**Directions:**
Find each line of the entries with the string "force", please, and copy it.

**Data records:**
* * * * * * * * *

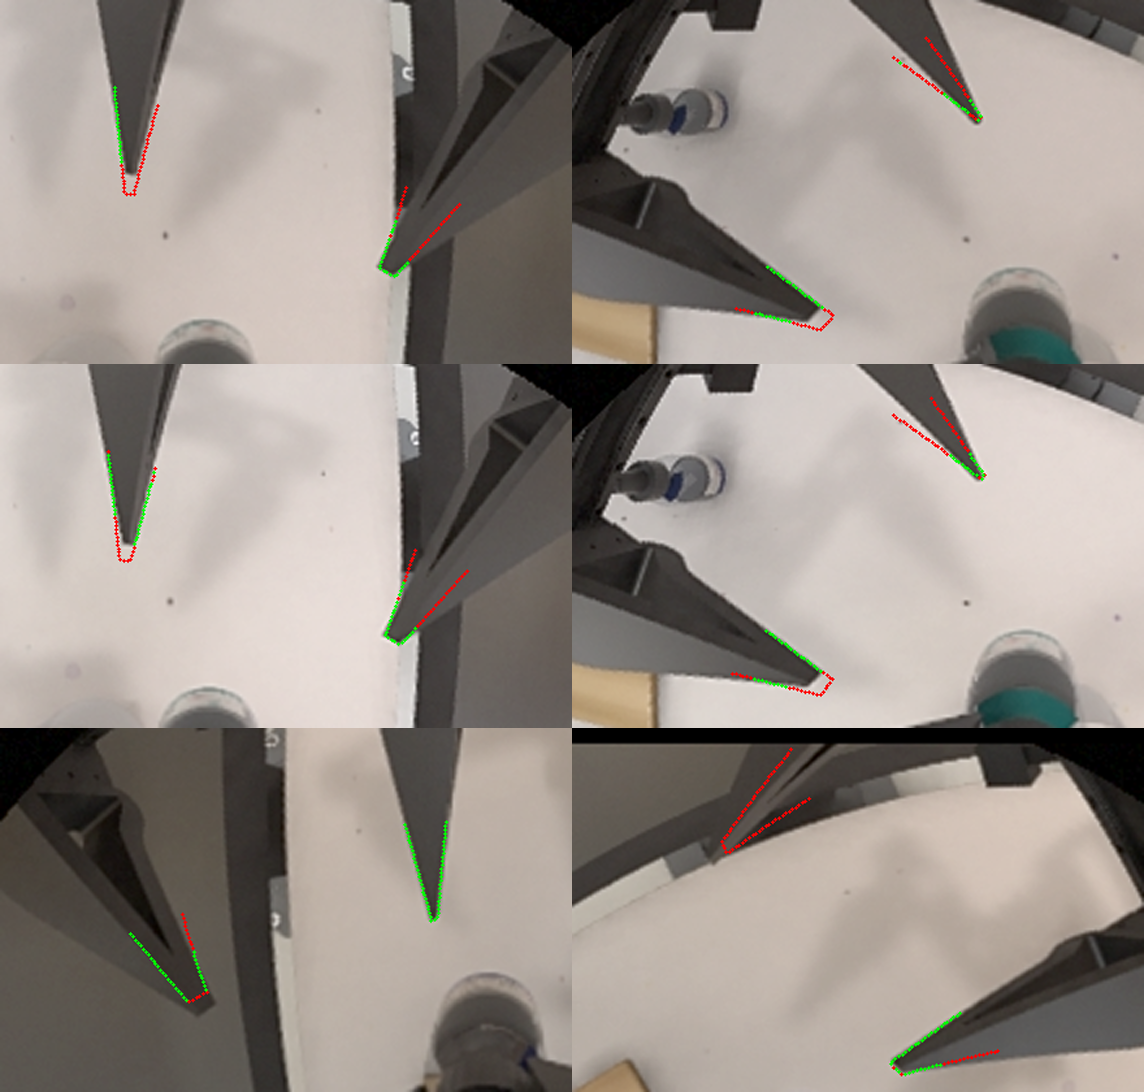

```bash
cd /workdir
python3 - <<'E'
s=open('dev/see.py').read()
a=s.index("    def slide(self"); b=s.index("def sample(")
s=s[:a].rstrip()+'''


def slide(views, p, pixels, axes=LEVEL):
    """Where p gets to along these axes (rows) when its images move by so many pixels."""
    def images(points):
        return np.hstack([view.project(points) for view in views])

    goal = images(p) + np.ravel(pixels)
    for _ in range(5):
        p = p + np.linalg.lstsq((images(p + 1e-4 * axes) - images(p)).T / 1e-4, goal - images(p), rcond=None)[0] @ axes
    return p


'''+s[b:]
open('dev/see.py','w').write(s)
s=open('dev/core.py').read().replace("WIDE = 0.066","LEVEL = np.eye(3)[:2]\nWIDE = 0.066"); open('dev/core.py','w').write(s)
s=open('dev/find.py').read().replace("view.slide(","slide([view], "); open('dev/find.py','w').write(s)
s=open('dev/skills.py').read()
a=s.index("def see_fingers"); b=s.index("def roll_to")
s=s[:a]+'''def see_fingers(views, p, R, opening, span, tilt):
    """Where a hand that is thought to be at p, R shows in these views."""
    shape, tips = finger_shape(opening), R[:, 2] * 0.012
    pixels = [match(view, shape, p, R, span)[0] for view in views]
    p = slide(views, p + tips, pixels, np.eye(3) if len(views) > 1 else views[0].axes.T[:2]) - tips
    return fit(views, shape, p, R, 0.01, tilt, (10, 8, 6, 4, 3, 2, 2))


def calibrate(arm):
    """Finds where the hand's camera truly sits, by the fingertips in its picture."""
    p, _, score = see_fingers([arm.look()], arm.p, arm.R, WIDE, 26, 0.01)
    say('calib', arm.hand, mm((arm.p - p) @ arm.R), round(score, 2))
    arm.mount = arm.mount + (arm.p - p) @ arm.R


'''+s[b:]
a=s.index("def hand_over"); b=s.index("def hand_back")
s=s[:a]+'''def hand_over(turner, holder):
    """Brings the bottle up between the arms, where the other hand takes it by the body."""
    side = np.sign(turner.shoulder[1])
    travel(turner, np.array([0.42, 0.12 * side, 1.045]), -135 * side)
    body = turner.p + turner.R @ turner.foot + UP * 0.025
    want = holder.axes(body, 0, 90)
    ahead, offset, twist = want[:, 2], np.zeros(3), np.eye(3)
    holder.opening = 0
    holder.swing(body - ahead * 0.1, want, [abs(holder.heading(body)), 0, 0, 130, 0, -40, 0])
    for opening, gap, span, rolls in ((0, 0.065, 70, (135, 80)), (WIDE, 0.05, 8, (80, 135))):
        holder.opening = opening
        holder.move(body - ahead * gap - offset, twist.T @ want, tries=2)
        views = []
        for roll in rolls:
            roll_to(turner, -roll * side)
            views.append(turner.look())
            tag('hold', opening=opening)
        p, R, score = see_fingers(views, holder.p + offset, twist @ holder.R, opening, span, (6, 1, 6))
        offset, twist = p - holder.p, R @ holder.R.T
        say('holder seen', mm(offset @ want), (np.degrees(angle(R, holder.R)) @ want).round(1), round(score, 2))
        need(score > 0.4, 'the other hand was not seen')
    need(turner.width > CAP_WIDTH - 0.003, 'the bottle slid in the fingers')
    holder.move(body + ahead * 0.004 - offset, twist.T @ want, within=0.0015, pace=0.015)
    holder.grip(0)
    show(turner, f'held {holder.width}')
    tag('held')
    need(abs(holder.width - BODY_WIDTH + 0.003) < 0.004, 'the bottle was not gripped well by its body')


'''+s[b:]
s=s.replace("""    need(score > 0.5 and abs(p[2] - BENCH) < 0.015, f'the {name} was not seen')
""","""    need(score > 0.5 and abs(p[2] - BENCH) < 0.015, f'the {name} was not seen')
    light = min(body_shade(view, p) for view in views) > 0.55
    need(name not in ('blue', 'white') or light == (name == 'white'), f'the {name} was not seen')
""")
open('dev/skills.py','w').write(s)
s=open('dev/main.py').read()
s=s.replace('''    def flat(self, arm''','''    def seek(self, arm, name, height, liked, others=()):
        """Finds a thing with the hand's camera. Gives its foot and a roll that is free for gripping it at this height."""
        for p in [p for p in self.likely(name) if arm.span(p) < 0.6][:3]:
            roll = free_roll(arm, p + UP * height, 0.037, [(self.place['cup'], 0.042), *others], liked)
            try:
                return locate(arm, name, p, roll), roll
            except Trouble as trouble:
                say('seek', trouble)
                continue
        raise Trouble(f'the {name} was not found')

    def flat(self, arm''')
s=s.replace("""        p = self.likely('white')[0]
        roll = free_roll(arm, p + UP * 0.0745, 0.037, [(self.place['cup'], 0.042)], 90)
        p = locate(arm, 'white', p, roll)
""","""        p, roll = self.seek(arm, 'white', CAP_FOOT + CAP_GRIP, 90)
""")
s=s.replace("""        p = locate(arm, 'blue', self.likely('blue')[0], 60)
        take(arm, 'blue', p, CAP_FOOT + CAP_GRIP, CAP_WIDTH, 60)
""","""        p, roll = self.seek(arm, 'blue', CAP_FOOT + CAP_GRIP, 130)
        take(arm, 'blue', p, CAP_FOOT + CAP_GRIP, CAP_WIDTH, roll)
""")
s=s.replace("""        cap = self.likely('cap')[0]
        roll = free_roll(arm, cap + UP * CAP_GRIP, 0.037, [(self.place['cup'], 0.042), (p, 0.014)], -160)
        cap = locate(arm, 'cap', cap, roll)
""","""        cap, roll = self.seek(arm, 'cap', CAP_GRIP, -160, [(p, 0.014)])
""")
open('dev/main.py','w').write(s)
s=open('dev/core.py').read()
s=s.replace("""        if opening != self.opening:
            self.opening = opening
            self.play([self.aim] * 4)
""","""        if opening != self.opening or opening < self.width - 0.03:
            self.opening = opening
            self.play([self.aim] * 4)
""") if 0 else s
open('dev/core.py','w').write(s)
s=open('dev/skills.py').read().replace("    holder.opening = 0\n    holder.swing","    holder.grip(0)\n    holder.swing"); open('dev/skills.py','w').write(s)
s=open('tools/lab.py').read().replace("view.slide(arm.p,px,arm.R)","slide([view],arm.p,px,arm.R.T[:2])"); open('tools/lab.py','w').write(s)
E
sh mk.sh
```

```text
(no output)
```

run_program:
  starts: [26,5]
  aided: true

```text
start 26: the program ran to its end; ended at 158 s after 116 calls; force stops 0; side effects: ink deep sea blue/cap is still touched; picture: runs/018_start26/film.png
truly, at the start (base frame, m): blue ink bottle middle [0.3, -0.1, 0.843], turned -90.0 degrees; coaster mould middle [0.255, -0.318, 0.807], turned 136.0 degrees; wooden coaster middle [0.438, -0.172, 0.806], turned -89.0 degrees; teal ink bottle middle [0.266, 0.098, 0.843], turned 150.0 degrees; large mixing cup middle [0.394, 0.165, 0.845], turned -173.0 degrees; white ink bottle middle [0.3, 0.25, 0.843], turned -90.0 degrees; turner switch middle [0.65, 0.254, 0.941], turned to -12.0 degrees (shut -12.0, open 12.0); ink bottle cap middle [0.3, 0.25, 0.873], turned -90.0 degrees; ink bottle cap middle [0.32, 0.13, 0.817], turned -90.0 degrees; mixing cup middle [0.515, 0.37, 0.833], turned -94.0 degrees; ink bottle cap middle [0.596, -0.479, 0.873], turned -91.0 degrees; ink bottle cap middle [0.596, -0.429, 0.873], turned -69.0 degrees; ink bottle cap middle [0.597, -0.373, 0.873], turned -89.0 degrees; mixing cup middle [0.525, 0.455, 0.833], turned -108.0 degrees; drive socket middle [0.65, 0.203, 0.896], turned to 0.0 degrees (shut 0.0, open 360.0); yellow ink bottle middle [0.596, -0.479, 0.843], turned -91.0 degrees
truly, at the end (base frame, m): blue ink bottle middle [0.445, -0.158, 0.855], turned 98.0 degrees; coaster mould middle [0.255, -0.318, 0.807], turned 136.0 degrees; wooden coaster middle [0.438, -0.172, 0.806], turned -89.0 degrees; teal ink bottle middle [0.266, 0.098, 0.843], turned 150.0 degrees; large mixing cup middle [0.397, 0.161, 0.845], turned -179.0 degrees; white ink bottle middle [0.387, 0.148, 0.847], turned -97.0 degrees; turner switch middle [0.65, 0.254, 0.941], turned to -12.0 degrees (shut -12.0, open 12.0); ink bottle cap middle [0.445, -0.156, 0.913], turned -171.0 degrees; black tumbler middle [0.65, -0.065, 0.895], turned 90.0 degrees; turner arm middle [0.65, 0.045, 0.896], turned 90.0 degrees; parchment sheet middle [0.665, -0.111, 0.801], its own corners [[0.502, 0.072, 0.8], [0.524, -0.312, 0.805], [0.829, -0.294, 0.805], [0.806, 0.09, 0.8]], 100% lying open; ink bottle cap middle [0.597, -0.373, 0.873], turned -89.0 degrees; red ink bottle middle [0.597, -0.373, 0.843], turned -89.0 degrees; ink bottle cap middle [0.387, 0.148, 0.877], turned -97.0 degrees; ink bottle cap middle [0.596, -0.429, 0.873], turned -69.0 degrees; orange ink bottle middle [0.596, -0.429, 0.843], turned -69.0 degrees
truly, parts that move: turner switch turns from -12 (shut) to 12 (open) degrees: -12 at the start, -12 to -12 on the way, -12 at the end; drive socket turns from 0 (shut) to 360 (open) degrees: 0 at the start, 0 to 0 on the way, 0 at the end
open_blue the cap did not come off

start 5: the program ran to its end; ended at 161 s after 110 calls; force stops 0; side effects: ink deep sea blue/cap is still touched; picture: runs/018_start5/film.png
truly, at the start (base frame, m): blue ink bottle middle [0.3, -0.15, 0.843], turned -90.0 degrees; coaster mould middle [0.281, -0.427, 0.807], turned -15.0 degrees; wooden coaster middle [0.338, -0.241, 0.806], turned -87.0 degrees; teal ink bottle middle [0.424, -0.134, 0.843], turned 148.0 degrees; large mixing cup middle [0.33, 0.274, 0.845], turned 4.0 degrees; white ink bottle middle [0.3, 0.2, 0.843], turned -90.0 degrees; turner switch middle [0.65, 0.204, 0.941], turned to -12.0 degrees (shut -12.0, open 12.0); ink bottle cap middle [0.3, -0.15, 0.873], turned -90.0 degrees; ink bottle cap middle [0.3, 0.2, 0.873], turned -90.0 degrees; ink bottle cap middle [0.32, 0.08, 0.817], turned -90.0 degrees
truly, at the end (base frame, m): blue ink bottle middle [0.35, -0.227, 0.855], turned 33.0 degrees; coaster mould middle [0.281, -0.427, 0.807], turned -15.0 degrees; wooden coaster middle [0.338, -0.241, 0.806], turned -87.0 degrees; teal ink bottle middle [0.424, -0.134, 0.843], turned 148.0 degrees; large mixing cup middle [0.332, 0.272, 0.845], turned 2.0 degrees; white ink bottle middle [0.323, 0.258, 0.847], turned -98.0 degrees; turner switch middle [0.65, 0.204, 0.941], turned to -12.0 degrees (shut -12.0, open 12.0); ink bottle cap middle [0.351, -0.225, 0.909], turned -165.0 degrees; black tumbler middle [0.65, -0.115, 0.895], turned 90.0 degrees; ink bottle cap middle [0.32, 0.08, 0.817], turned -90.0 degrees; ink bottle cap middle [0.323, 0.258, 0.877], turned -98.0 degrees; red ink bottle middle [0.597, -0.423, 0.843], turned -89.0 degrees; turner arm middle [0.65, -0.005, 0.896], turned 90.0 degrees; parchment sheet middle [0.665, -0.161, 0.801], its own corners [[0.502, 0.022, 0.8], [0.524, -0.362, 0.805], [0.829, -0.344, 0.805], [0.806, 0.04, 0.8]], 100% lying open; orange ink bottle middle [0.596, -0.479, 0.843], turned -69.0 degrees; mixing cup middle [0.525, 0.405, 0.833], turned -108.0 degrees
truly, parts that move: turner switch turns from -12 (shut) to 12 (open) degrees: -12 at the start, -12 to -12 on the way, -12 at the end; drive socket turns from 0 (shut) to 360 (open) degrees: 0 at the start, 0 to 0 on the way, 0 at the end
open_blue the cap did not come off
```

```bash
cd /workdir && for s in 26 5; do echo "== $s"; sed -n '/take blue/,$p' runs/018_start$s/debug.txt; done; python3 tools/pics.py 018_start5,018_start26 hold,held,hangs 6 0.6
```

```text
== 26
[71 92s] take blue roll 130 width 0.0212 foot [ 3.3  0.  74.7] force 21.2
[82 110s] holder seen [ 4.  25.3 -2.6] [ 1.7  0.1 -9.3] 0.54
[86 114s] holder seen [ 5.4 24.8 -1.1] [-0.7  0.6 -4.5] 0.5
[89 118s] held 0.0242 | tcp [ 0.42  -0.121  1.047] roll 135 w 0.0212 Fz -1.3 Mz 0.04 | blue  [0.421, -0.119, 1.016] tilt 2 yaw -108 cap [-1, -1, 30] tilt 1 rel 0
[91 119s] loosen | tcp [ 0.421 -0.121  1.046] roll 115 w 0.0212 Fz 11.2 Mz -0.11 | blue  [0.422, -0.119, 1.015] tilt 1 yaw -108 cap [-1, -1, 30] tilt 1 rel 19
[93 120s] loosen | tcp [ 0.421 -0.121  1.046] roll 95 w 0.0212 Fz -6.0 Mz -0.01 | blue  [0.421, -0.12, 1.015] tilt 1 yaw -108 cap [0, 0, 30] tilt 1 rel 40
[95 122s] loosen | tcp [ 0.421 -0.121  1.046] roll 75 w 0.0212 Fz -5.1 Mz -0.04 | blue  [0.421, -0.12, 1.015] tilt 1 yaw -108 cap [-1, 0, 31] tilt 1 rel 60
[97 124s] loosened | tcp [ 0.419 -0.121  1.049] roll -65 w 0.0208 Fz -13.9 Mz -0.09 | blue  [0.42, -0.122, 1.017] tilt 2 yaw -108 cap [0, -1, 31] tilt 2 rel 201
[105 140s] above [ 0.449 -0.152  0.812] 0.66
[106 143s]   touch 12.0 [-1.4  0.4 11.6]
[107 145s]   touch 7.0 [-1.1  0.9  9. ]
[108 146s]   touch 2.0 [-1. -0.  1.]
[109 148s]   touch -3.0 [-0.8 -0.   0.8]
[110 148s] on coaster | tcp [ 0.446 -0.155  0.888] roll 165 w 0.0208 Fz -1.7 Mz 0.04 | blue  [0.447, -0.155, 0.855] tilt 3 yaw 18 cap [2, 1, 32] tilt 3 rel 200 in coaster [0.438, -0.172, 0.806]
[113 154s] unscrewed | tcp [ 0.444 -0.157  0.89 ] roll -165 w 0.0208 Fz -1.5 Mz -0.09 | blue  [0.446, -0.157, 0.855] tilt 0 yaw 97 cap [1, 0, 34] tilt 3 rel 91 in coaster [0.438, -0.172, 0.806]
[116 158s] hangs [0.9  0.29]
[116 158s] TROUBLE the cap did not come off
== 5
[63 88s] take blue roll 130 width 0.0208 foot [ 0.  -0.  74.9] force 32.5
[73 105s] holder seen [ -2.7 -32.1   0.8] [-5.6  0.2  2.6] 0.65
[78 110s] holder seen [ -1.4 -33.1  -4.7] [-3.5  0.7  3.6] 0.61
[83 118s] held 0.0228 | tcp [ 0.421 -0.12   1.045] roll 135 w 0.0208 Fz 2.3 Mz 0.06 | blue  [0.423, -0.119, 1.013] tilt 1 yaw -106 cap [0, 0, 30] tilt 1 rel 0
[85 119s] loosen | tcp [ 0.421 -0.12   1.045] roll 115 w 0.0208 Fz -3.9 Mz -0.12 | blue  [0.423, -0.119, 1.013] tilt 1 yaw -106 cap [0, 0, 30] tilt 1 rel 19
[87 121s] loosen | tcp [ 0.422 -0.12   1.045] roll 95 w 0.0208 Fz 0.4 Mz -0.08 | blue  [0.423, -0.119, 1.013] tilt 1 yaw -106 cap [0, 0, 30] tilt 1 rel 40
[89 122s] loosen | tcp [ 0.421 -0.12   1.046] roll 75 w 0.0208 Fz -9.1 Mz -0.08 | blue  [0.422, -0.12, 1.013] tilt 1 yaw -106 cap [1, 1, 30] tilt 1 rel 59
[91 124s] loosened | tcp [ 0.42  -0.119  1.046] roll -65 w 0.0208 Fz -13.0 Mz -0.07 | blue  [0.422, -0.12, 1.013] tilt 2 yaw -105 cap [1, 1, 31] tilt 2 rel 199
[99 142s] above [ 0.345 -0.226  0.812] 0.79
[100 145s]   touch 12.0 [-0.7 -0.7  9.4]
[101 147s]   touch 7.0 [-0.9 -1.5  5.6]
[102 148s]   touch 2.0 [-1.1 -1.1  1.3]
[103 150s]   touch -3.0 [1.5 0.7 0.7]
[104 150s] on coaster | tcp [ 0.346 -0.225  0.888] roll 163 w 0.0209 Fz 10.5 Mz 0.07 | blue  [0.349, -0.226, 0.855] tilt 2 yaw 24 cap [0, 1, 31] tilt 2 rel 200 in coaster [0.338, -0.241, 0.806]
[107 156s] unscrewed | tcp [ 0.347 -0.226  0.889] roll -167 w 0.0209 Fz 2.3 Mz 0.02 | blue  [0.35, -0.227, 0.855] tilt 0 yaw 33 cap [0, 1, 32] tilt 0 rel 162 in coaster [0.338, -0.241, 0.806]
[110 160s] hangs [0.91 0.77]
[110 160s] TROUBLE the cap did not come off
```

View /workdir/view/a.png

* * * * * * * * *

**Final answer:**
start 26: the program ran to its end; ended at 158 s after 116 calls; force stops 0; side effects: ink deep sea blue/cap is still touched; picture: runs/018_start26/film.png
start 5: the program ran to its end; ended at 161 s after 110 calls; force stops 0; side effects: ink deep sea blue/cap is still touched; picture: runs/018_start5/film.png
[71 92s] take blue roll 130 width 0.0212 foot [ 3.3  0.  74.7] force 21.2
[63 88s] take blue roll 130 width 0.0208 foot [ 0.  -0.  74.9] force 32.5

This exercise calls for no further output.